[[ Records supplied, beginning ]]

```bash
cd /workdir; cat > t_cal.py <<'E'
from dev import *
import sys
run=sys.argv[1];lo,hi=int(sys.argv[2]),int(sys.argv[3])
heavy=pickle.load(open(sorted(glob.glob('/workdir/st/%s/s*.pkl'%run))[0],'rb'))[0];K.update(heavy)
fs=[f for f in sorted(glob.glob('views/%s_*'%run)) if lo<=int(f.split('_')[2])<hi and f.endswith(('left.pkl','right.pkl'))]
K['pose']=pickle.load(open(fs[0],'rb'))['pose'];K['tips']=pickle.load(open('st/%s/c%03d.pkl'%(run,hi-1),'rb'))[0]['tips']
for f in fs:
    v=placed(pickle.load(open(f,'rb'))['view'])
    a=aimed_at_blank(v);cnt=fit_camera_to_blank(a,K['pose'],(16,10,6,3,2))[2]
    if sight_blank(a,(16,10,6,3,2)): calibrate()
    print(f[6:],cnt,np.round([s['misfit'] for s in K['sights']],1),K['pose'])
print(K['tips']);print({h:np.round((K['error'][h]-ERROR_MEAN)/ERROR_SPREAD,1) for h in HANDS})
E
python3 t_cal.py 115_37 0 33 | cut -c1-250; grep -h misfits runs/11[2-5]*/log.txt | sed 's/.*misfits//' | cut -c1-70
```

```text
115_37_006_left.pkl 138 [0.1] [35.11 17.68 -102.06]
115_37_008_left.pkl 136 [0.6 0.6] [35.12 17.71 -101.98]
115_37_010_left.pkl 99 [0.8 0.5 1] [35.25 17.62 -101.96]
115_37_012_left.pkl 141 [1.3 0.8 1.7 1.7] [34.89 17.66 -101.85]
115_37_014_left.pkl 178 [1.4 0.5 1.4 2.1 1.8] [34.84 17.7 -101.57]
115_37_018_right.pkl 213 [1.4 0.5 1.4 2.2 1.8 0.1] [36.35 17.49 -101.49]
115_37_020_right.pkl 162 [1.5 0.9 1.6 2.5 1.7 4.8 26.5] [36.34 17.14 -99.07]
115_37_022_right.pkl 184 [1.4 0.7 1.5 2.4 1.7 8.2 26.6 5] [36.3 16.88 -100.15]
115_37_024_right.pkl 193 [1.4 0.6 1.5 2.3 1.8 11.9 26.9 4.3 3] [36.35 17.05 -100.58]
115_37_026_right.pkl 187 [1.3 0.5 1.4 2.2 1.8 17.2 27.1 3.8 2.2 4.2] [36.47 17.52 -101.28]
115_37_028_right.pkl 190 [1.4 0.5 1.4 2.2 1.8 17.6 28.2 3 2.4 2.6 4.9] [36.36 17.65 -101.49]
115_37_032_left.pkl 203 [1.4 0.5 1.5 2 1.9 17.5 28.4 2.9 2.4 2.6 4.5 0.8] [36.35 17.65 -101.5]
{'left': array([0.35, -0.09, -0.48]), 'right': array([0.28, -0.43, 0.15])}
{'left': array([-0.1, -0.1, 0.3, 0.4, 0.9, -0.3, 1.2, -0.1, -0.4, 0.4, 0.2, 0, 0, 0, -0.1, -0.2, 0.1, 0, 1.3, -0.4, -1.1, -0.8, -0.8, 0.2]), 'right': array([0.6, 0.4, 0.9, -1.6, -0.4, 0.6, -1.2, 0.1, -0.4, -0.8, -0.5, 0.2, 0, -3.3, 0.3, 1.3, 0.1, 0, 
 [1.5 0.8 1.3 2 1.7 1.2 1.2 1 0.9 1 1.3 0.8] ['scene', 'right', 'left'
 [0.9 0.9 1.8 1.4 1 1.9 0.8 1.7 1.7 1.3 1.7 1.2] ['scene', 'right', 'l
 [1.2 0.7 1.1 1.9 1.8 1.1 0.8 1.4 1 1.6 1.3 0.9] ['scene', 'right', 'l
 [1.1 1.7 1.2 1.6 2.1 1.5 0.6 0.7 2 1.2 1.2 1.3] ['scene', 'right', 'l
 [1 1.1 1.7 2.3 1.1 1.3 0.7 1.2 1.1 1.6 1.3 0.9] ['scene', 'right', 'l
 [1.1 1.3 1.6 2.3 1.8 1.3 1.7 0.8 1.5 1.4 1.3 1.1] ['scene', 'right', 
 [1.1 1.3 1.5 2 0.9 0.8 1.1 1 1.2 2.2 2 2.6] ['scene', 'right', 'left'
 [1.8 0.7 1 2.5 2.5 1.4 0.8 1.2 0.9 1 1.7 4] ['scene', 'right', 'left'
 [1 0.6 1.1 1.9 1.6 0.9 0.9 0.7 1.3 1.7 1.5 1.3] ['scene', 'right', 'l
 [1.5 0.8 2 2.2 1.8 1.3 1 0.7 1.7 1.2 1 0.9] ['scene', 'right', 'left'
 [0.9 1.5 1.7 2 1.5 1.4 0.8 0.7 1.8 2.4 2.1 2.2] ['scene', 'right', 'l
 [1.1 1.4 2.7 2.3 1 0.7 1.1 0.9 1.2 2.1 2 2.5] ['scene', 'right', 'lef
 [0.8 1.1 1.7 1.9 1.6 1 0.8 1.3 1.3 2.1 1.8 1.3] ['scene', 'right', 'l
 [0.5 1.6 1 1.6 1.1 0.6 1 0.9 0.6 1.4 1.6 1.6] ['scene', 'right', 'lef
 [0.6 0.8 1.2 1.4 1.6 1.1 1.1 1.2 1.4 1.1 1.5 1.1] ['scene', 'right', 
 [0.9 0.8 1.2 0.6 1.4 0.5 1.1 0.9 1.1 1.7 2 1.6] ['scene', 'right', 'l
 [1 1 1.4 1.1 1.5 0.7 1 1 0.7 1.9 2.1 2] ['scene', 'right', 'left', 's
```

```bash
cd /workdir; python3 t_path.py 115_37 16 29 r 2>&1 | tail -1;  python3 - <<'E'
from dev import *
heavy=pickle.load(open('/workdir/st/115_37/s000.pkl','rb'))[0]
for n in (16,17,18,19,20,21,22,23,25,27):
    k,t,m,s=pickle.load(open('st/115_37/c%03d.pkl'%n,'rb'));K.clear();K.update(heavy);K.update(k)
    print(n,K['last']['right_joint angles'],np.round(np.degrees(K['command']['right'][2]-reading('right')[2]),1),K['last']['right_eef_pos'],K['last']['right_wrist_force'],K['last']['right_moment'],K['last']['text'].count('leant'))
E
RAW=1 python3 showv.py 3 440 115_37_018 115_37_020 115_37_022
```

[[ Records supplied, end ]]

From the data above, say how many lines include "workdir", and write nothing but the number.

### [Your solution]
4